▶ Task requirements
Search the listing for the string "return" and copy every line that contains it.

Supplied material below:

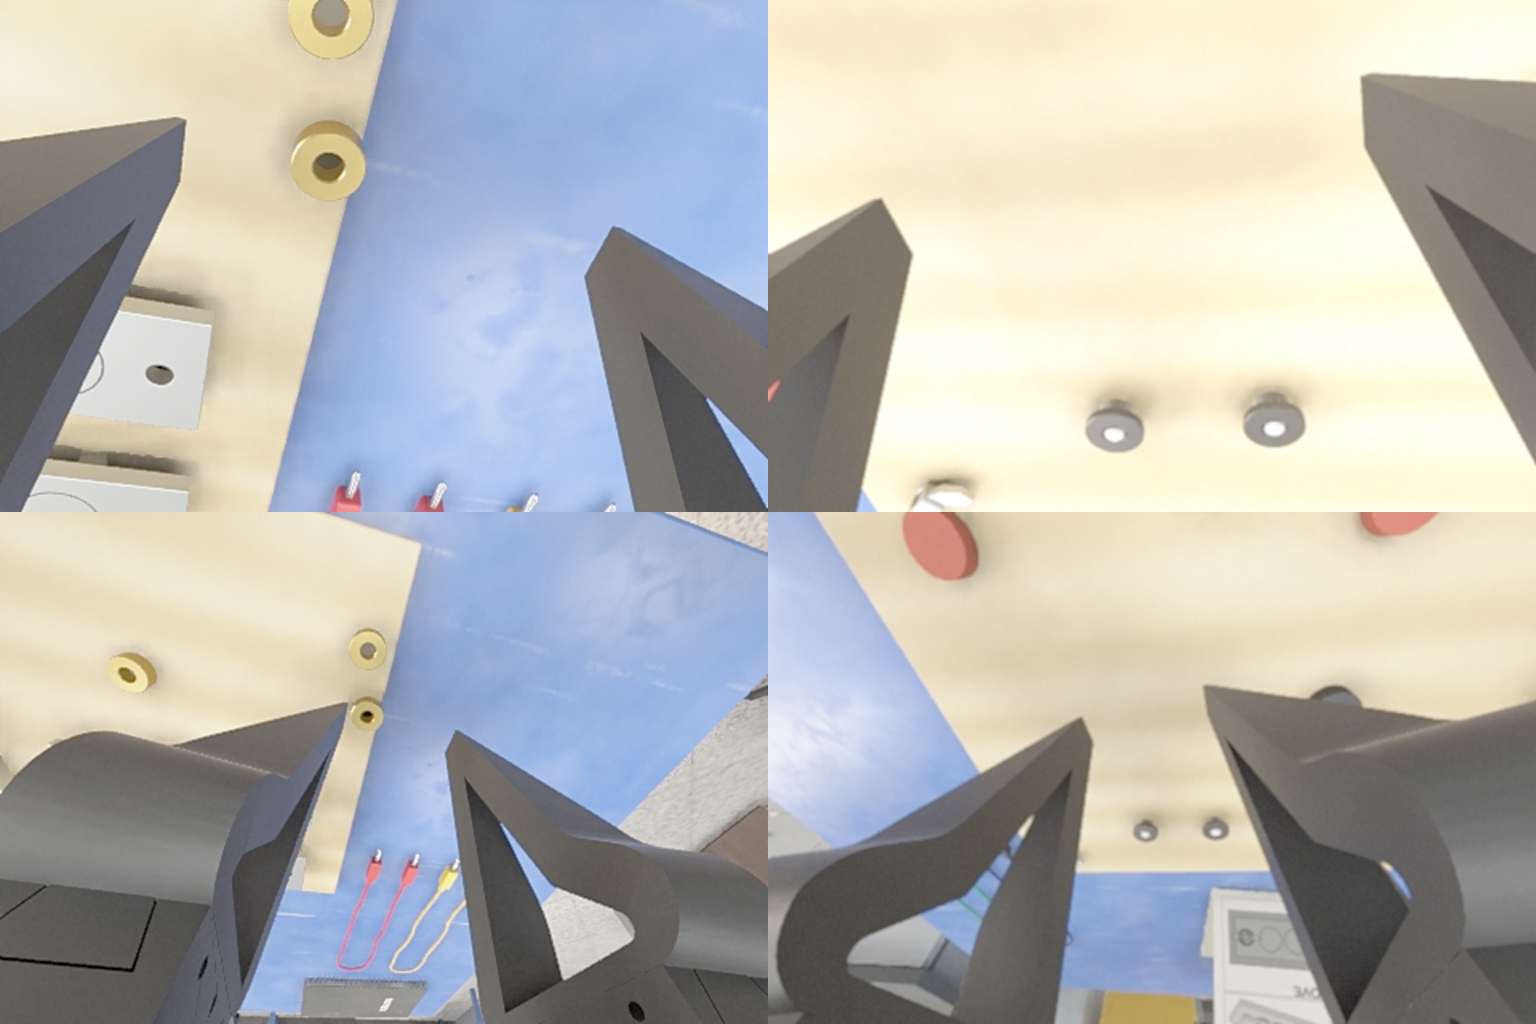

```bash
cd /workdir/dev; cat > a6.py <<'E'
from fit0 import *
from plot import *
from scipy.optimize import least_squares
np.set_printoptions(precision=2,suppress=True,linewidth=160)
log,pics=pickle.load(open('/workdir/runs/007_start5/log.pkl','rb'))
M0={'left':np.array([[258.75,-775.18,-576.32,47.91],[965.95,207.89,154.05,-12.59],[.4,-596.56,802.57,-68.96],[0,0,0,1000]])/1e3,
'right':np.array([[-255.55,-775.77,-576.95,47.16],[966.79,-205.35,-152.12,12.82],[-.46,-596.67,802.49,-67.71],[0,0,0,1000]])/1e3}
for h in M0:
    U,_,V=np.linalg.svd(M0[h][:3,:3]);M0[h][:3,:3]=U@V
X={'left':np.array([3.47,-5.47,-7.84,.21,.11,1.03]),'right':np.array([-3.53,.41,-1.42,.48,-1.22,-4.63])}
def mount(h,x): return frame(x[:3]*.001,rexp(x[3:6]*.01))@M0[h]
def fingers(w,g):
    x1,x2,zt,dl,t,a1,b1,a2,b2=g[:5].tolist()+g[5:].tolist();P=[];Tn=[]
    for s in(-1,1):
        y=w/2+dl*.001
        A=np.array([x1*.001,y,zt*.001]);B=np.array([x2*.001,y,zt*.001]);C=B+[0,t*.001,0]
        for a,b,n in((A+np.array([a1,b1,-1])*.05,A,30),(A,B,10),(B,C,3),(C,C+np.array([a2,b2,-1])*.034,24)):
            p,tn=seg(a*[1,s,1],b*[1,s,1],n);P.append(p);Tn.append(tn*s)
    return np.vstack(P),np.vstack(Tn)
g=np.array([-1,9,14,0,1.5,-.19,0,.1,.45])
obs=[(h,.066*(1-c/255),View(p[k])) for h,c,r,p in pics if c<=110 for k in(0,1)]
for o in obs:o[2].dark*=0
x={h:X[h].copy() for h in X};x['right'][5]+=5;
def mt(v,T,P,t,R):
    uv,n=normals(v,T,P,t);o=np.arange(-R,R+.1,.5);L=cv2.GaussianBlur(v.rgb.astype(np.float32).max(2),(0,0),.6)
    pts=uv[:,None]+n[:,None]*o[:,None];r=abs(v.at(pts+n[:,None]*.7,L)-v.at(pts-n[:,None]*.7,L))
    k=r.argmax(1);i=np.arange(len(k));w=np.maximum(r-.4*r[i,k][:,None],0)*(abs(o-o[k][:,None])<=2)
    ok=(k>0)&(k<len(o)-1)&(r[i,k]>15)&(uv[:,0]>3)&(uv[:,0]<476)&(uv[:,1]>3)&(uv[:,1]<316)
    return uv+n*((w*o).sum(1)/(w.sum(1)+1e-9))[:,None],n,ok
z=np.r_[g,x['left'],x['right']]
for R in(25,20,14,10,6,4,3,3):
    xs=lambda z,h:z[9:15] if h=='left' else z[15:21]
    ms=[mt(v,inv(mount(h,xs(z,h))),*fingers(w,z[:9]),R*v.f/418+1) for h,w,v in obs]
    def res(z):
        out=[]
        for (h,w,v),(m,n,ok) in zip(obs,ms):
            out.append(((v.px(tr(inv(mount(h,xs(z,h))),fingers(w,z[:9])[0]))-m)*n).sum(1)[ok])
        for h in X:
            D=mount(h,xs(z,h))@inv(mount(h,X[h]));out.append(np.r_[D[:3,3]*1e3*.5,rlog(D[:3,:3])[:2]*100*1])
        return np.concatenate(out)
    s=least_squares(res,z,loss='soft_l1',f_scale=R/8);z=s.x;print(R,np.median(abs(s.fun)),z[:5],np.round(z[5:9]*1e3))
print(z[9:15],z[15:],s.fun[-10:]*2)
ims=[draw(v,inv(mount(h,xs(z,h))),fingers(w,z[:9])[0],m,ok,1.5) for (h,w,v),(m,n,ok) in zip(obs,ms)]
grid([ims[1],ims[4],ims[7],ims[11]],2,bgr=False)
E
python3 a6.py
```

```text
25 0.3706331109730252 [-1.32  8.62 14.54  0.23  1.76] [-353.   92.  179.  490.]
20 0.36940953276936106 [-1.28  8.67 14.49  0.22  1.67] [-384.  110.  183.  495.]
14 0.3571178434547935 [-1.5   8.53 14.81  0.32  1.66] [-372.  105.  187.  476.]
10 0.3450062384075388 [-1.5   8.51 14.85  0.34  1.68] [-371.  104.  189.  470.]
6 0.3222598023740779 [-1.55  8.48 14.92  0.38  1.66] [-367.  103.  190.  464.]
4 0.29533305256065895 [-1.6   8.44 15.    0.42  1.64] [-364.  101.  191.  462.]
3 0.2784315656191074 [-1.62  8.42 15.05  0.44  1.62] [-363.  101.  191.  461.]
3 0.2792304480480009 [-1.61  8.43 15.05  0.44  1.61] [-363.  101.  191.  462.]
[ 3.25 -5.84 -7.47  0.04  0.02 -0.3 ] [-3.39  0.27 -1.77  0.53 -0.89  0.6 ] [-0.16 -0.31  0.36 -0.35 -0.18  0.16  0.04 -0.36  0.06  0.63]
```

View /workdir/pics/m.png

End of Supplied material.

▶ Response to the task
def mount(h,x): return frame(x[:3]*.001,rexp(x[3:6]*.01))@M0[h]
    return np.vstack(P),np.vstack(Tn)
    return uv+n*((w*o).sum(1)/(w.sum(1)+1e-9))[:,None],n,ok
        return np.concatenate(out)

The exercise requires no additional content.